In the pattern list of `pm_dump`, the priority of sleep mode is arranged from high to low.

The `Counter` column identifies the count of requests. The graph shows that the Light Sleep mode is requested once, so the current work is in a slight sleep state.

The `Timer` column identifies whether to turn on sleep time compensation. In the figure, only Deep Sleep mode is used for time compensation.

The bottom part identifies the current sleep mode and running mode level respectively.

# Common problems and debugging methods

- When the system enters the low power mode, the power consumption is too high.

According to the peripheral circuit, check whether the equipment is in a reasonable state to avoid leakage of peripheral equipment.

According to the product's own situation, turn off the peripherals and clocks that are not used during the corresponding sleep mode.

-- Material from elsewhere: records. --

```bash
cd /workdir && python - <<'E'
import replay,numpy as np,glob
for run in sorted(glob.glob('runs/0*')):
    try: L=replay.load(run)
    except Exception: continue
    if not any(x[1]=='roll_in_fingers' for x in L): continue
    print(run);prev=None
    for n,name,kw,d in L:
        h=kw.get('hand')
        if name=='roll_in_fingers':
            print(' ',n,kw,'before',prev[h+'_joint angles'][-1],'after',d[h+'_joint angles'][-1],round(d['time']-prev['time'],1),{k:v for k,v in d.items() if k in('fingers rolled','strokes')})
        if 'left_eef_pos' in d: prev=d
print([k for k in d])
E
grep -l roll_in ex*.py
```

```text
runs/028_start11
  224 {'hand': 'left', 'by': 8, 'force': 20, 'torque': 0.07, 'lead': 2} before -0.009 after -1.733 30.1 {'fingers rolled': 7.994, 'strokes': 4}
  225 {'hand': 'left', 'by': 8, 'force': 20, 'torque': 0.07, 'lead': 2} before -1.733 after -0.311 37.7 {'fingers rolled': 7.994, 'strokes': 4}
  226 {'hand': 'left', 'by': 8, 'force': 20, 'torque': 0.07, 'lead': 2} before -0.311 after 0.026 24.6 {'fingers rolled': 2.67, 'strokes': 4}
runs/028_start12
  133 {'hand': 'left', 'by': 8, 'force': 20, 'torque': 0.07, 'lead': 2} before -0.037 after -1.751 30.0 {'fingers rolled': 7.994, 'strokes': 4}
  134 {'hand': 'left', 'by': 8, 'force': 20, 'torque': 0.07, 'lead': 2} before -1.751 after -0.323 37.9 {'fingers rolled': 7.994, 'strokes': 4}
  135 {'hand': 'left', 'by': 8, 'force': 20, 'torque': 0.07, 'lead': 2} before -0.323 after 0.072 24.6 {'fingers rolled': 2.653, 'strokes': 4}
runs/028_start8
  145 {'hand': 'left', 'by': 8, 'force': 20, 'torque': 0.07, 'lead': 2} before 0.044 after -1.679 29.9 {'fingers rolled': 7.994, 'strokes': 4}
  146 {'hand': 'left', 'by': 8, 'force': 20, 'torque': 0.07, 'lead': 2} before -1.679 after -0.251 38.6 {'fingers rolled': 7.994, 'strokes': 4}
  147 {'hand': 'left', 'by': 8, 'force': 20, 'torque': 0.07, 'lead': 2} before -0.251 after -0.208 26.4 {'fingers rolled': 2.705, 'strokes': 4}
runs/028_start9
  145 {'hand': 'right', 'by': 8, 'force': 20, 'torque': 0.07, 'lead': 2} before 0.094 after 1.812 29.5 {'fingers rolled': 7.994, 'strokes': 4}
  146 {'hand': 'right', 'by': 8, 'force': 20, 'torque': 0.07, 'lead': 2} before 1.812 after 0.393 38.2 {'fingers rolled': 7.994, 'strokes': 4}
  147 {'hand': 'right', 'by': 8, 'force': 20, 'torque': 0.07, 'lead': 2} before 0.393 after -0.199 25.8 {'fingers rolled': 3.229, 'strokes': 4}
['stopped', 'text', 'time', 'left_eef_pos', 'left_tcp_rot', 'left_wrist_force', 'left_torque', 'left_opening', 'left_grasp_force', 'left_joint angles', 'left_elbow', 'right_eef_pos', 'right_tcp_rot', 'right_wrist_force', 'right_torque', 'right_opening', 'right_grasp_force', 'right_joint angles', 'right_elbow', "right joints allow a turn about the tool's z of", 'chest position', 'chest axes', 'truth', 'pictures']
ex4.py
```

- Unable to enter lower levels of power consumption

Check whether the higher-level power consumption mode is not released. RT-Thread's PM component uses `rt_pm_request` to request dormancy mode. If it is not released after requesting high-power consumption mode, the system will not be able to switch to lower-level power consumption.

For example, after requesting Light Sleep mode, then requesting Deep Sleep mode, the system is still in Light Sleep mode. By calling the interface `rt_pm_request` to release the Light Sleep mode, the system will automatically switch to the Deep Sleep mode.